Эйден обдумывал сотни вариантов побега, но все они разбивались о простую истину — он сидит в каменном мешке со стальной дверью и крошечным окном, в которое пролезет только его голова. Тупая апатия захватила парня настолько, что он перестал есть и умываться. Просто лежал, повернувшись к стене, и звал смерть.
— Вроде, восемнадцатый готов, Мастер, — доложил начальник тюрьмы политической полиции королевства Мерсия.
— Ну тащи его завтра к 10. И в душ сначала, воняет небось, как падаль, — Мастер задумался. — Крепкий парень, будет интересно поработать.
Следующим утром с противным скрипом открылась дверь камеры. Зашли трое и знаками приказали Эйдену подняться. Не понимая, что происходит, тот встал. Его резким движением развернули, мгновенно защелкнули за спиной наручники, задрали кисти вверх и в виде буквы «Г» вывели в коридор. Эйден попытался вывернуться. Он же миллионы раз прокручивал в голове эту ситуацию. Но парни знали дело туго. Сначала прилетел удар ногой под колено, потом дубинками по голове и шее. После того, как Эйден приподнялся на карачки, конвоир со скучающим выражением пробил тяжелым сапогом точно в копчик. Взрыв боли, который последовал после этого, Эйден не забудет никогда. Самое страшное, что эти отродья злого бога Сато даже не изменились в лице и не сказали ни единого слова. Как будто точно знали, что именно так все и будет. Скупые движения и минимальное время, потраченное на успокоение очень опасного, в общем-то человека, говорили о немалом опыте и недюжинном мастерстве.
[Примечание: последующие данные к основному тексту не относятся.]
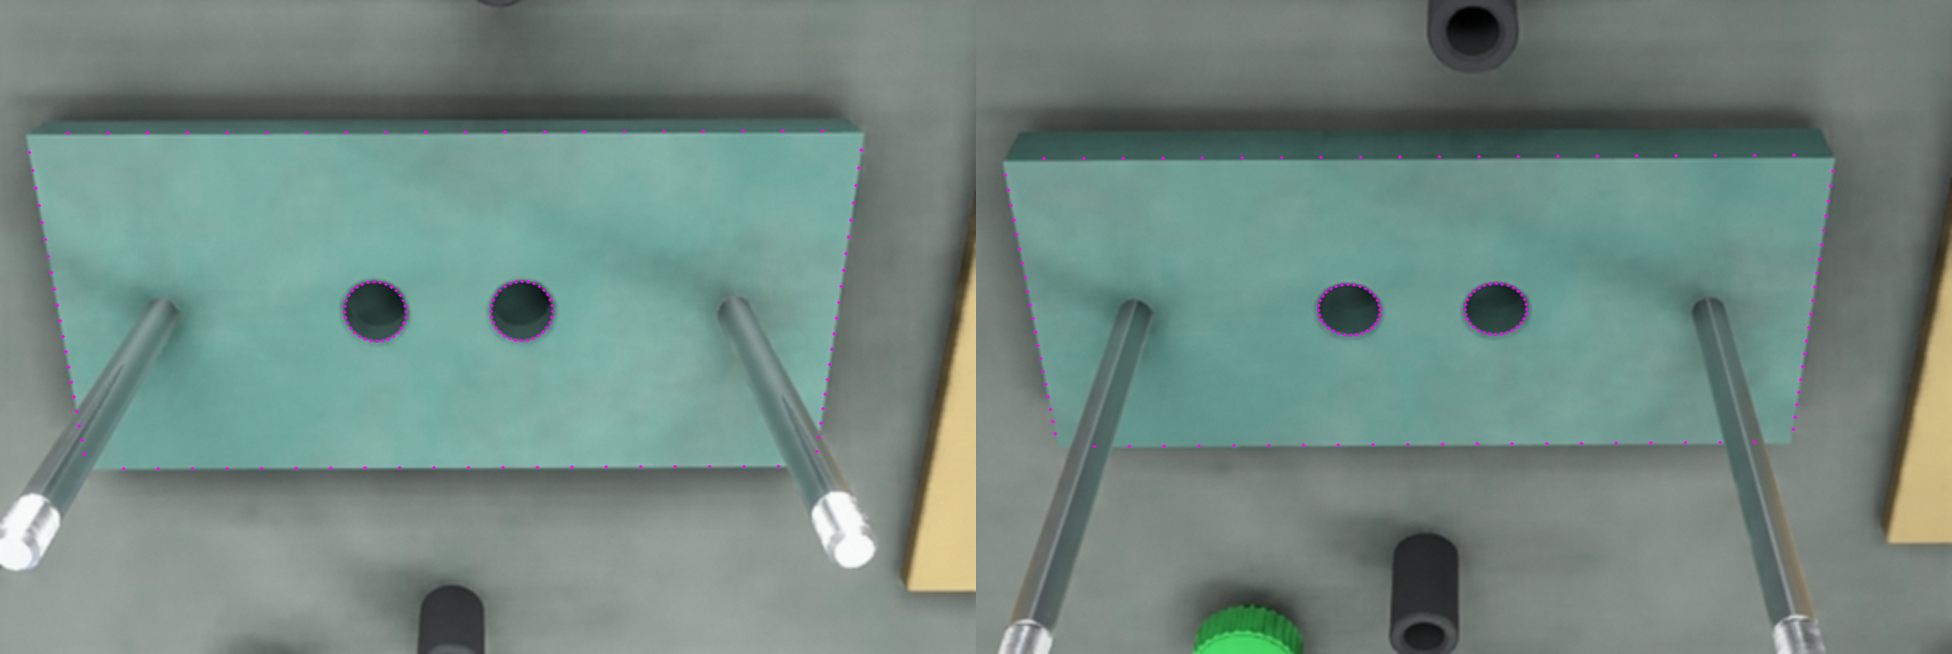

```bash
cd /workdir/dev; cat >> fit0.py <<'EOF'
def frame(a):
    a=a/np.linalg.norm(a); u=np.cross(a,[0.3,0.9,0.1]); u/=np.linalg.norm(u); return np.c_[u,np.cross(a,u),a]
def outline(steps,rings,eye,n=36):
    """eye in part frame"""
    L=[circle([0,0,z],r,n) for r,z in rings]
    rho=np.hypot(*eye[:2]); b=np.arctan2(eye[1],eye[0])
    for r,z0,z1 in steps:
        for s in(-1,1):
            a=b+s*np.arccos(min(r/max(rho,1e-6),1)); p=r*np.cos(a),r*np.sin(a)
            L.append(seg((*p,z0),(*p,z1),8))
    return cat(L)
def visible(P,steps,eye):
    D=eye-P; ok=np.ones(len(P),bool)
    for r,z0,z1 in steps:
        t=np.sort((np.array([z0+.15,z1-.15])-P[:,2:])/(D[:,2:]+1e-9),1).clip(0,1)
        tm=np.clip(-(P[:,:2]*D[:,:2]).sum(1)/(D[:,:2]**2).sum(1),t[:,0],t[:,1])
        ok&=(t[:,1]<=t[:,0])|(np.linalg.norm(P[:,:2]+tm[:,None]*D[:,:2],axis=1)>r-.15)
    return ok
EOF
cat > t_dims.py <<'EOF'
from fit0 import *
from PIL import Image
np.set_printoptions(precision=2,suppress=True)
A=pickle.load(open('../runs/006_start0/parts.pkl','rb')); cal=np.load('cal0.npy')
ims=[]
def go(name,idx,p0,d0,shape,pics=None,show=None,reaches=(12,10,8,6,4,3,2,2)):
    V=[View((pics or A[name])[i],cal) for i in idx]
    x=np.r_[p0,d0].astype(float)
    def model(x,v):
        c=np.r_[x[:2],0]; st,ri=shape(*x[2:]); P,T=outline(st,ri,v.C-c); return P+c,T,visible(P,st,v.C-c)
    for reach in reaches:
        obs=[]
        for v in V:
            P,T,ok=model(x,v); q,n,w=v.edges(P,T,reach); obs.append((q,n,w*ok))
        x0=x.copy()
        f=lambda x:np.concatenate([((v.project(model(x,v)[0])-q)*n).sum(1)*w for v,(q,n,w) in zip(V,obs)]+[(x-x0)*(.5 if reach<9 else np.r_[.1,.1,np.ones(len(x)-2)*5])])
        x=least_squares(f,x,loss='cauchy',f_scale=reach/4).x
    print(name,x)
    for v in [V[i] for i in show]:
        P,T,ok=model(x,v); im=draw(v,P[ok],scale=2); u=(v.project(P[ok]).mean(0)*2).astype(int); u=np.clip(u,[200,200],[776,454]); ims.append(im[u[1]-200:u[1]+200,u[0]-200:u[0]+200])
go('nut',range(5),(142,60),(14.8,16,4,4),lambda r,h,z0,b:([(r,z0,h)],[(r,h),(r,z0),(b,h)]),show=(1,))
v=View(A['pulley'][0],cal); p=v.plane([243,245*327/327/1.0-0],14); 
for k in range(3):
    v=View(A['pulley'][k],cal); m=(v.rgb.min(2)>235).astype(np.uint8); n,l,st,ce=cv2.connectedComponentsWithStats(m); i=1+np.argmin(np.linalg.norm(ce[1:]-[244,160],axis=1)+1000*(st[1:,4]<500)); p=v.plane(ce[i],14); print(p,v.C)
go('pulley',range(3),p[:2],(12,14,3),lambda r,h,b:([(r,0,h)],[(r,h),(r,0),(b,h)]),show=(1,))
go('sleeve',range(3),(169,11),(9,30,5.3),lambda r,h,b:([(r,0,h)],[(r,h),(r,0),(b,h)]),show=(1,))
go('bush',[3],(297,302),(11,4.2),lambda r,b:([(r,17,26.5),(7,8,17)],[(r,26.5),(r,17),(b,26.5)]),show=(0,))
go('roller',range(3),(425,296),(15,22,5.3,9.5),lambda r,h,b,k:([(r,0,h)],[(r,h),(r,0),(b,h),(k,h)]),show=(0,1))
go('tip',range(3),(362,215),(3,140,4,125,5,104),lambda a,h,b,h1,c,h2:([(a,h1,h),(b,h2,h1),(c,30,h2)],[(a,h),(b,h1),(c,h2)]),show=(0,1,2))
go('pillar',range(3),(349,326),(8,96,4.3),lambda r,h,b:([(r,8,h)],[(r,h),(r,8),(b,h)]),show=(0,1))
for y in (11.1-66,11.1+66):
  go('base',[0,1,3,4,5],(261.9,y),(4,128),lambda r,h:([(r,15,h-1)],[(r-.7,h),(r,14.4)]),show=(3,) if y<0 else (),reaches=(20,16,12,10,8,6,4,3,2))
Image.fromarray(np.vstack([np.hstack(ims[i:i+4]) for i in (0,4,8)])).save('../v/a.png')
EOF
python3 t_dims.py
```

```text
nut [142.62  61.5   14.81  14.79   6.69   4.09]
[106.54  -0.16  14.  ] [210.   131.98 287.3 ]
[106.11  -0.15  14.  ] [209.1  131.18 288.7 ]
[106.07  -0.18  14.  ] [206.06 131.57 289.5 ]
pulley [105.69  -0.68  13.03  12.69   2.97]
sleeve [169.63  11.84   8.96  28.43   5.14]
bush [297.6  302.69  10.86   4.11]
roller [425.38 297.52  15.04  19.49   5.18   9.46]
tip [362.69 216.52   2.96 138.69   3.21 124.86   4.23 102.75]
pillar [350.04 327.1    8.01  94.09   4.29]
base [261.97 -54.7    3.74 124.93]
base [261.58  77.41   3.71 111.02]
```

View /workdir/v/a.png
Одуревшего от боли и унижения Эйдена притащили в отделанный старым кафелем душ, сняли наручники и показали пальцем на часы и потом растопыренную пятерню. Эйден все понял правильно — купаться, 5 минут времени. Быстро оглядев помещение, он понял: бежать не получится. Тот же каменный мешок, и то же крошечное оконце с двойным рядом прутьев толщиной в палец. Быстро и удовольствием смыв с себя трехмесячные грязь и пот, Эйден почувствовал прилив сил. Снова захотелось жить. Хотя бы просто для того, чтобы резать этих шелудивых псов. Показал бы он им один на один.
Его старая одежда куда-то исчезла, а на прикрученной к полу табуретке лежал серый комплект одежды с номером 18 на левой стороне груди. Конвоиры со скучающими лицами показали ему, чтобы повернулся спиной. Эйден на мгновение напрягся, но уже через секунду в глазах этих выродков прочитал, что одним ударом в копчик дело не обойдется. Эйден повернулся и свел руки за спиной. Через секунду последовал лязг наручников.
— Ну здравствуй, Эйден, — перевели ему слова сидящего напротив коротко стриженого черноволосого человека в сером форменном кителе. Он был явно не местный. — Как тебе наше гостеприимство? Всем ли доволен, не хочешь ли еще погостить? Несмотря на издевательскую речь, человек был абсолютно серьезен.